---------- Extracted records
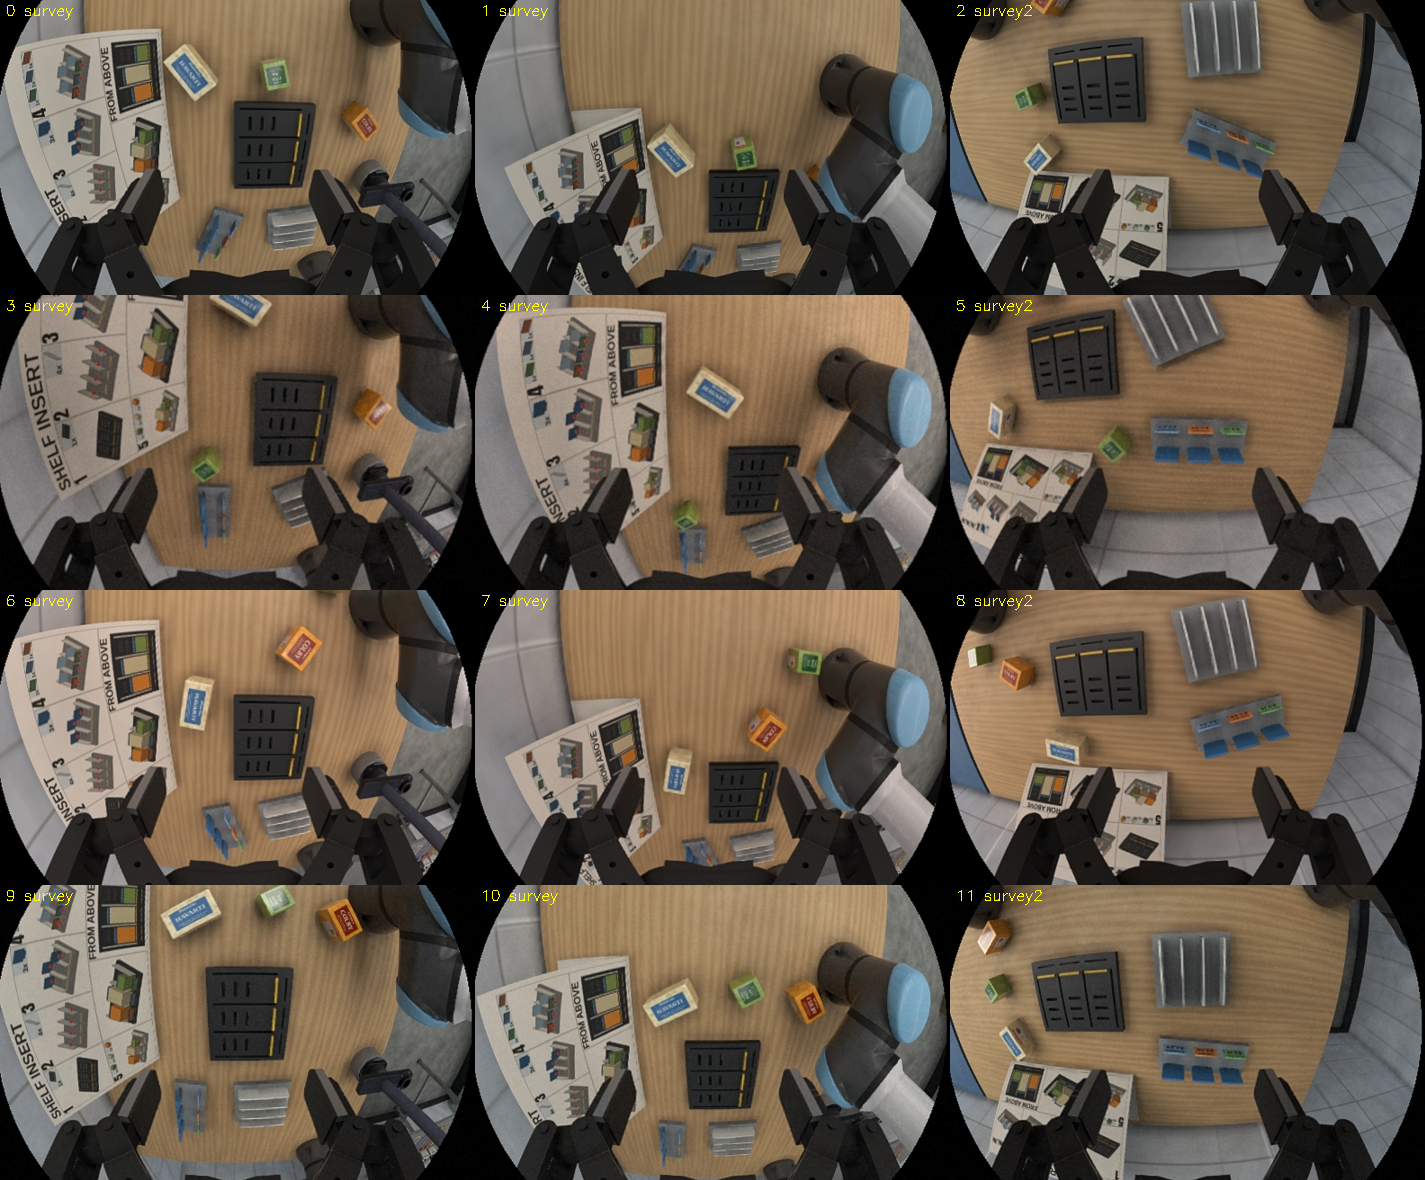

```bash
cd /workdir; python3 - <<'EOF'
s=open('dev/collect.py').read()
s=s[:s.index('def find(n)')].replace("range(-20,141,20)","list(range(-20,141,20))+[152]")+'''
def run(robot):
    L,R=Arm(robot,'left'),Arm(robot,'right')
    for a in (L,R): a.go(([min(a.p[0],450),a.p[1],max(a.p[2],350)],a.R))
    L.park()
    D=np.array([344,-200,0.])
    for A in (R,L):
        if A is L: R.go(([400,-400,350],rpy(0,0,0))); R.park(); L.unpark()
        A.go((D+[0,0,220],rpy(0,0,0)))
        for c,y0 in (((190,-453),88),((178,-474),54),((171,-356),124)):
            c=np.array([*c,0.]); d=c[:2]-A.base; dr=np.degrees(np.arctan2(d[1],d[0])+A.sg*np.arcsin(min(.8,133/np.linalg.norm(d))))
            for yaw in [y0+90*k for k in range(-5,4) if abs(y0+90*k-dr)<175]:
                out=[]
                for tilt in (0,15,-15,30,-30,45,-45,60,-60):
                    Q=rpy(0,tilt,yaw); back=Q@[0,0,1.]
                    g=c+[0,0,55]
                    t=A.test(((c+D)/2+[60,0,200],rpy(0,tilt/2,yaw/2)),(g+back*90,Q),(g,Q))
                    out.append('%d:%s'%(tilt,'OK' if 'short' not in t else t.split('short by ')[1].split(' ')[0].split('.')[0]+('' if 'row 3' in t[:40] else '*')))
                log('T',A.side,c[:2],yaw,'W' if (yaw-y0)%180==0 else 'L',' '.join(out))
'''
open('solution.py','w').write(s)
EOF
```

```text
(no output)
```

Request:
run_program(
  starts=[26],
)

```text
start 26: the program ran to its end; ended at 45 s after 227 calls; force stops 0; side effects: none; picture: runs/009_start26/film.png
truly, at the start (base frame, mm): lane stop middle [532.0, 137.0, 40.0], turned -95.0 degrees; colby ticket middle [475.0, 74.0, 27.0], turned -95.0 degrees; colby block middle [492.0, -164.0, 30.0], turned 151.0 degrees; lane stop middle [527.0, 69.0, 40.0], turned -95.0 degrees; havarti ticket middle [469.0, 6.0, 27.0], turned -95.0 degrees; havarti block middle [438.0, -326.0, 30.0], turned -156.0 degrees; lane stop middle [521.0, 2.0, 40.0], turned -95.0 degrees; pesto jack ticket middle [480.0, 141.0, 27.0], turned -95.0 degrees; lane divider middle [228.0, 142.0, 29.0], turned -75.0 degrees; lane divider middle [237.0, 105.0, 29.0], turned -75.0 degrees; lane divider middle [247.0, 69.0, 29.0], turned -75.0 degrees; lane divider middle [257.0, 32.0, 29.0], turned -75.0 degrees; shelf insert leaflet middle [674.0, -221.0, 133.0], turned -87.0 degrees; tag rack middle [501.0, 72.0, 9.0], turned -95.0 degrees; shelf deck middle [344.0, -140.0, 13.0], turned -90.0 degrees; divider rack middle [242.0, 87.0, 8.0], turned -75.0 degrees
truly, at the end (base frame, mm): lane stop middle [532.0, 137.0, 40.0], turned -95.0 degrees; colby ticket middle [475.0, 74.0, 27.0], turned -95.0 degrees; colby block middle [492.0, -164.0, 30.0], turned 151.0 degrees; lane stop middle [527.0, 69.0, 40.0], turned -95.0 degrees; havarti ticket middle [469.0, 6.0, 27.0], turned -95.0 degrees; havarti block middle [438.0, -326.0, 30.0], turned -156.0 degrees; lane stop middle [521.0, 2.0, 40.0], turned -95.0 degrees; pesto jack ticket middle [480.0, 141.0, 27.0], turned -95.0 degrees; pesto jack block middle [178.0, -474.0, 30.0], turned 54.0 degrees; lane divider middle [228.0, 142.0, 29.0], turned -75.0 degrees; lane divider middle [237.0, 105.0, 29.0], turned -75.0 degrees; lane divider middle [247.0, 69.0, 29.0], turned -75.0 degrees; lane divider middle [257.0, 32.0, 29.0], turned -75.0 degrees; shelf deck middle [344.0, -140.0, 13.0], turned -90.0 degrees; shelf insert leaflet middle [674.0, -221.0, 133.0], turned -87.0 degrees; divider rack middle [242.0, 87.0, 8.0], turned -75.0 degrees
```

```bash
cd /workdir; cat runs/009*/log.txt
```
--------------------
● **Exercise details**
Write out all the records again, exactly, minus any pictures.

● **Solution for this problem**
```bash
cd /workdir; python3 - <<'EOF'
s=open('dev/collect.py').read()
s=s[:s.index('def find(n)')].replace("range(-20,141,20)","list(range(-20,141,20))+[152]")+'''
def run(robot):
    L,R=Arm(robot,'left'),Arm(robot,'right')
    for a in (L,R): a.go(([min(a.p[0],450),a.p[1],max(a.p[2],350)],a.R))
    L.park()
    D=np.array([344,-200,0.])
    for A in (R,L):
        if A is L: R.go(([400,-400,350],rpy(0,0,0))); R.park(); L.unpark()
        A.go((D+[0,0,220],rpy(0,0,0)))
        for c,y0 in (((190,-453),88),((178,-474),54),((171,-356),124)):
            c=np.array([*c,0.]); d=c[:2]-A.base; dr=np.degrees(np.arctan2(d[1],d[0])+A.sg*np.arcsin(min(.8,133/np.linalg.norm(d))))
            for yaw in [y0+90*k for k in range(-5,4) if abs(y0+90*k-dr)<175]:
                out=[]
                for tilt in (0,15,-15,30,-30,45,-45,60,-60):
                    Q=rpy(0,tilt,yaw); back=Q@[0,0,1.]
                    g=c+[0,0,55]
                    t=A.test(((c+D)/2+[60,0,200],rpy(0,tilt/2,yaw/2)),(g+back*90,Q),(g,Q))
                    out.append('%d:%s'%(tilt,'OK' if 'short' not in t else t.split('short by ')[1].split(' ')[0].split('.')[0]+('' if 'row 3' in t[:40] else '*')))
                log('T',A.side,c[:2],yaw,'W' if (yaw-y0)%180==0 else 'L',' '.join(out))
'''
open('solution.py','w').write(s)
EOF
```

```text
(no output)
```

Request:
run_program(
  starts=[26],
)

```text
start 26: the program ran to its end; ended at 45 s after 227 calls; force stops 0; side effects: none; picture: runs/009_start26/film.png
truly, at the start (base frame, mm): lane stop middle [532.0, 137.0, 40.0], turned -95.0 degrees; colby ticket middle [475.0, 74.0, 27.0], turned -95.0 degrees; colby block middle [492.0, -164.0, 30.0], turned 151.0 degrees; lane stop middle [527.0, 69.0, 40.0], turned -95.0 degrees; havarti ticket middle [469.0, 6.0, 27.0], turned -95.0 degrees; havarti block middle [438.0, -326.0, 30.0], turned -156.0 degrees; lane stop middle [521.0, 2.0, 40.0], turned -95.0 degrees; pesto jack ticket middle [480.0, 141.0, 27.0], turned -95.0 degrees; lane divider middle [228.0, 142.0, 29.0], turned -75.0 degrees; lane divider middle [237.0, 105.0, 29.0], turned -75.0 degrees; lane divider middle [247.0, 69.0, 29.0], turned -75.0 degrees; lane divider middle [257.0, 32.0, 29.0], turned -75.0 degrees; shelf insert leaflet middle [674.0, -221.0, 133.0], turned -87.0 degrees; tag rack middle [501.0, 72.0, 9.0], turned -95.0 degrees; shelf deck middle [344.0, -140.0, 13.0], turned -90.0 degrees; divider rack middle [242.0, 87.0, 8.0], turned -75.0 degrees
truly, at the end (base frame, mm): lane stop middle [532.0, 137.0, 40.0], turned -95.0 degrees; colby ticket middle [475.0, 74.0, 27.0], turned -95.0 degrees; colby block middle [492.0, -164.0, 30.0], turned 151.0 degrees; lane stop middle [527.0, 69.0, 40.0], turned -95.0 degrees; havarti ticket middle [469.0, 6.0, 27.0], turned -95.0 degrees; havarti block middle [438.0, -326.0, 30.0], turned -156.0 degrees; lane stop middle [521.0, 2.0, 40.0], turned -95.0 degrees; pesto jack ticket middle [480.0, 141.0, 27.0], turned -95.0 degrees; pesto jack block middle [178.0, -474.0, 30.0], turned 54.0 degrees; lane divider middle [228.0, 142.0, 29.0], turned -75.0 degrees; lane divider middle [237.0, 105.0, 29.0], turned -75.0 degrees; lane divider middle [247.0, 69.0, 29.0], turned -75.0 degrees; lane divider middle [257.0, 32.0, 29.0], turned -75.0 degrees; shelf deck middle [344.0, -140.0, 13.0], turned -90.0 degrees; shelf insert leaflet middle [674.0, -221.0, 133.0], turned -87.0 degrees; divider rack middle [242.0, 87.0, 8.0], turned -75.0 degrees
```

```bash
cd /workdir; cat runs/009*/log.txt
```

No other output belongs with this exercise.